You huffed out a breath and rose to your feet, “come, the supper table must be nearly set now.”
She took your hand without complaint and began to lead the way out the sept.
You walked the gardens slowly, taking in the beauty of the place, the flowers and the fruit trees.
Daenora had slipped from yours and she dashed ahead to the reflective pool, bracing her hands on the edge and staring at the fish darting from one side to the other.
“We should name them all,” she suggested in half-jest when you came to stand beside her.
You braced yourself over the pool as well and looked in. The carp were large and fast. They moved easily through the roots of the lily flowers and occasionally surfaced.

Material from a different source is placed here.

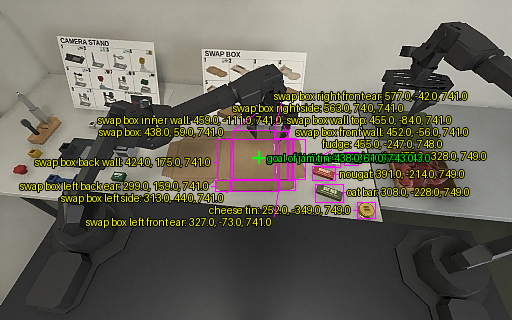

You had been so caught up tracing the movement of the fish that you had not noticed the figure moving behind you two. You only turned when Daenora gripped your hand and pressed herself against your arm.
The man stood some feet away only looking at you two, lips parted as if the words refused to leave him. He was in a disarray, his hair looked as if it had been pulled out of its tie. His doublet had been loosened at the collar and the linen shirt beneath it stained red with what you presumed was wine.
You could not say who this was upon first glance. But the dragon head stitched to his collar marked him as a Targaryen man, and only one prince was famed for being in this state perpetually.
The drunk one, you remembered Daenora’s words.
“Ser–” he interrupted you before you could say more.
“We’ve met before,” he said softly, just loud enough for the words to carry over to you.
Your brows furrowed and Daenora clutched you tighter. “I do not recall, Your Grace.” It was true, the only time he had been in the capital had been when Maekar had been crowned. You were away with Daenora in Oldtown to celebrate Maiden’s Day festivities.
“You were here, walking these gardens,” he looked around as if recalling this imagined meeting. “You were wearing a storm with the Seven dragging from your waist and you were drowning them in this same pool.” His eyes were red rimmed and feverish and he took a few steps forward, perhaps willing you to remember you had been here before.
But that had never happened.
“I have been waiting for you,” he shook his head, hair falling into his eyes. “I dreamed of you,” he said helplessly.
And a bird called out from some unseen branch, a terrible sound to your ears.
Thank you for reading!!
Also there's no descriptions for Summerhall before the fire, so I'm basing it loosely on Partal Palace in Spain.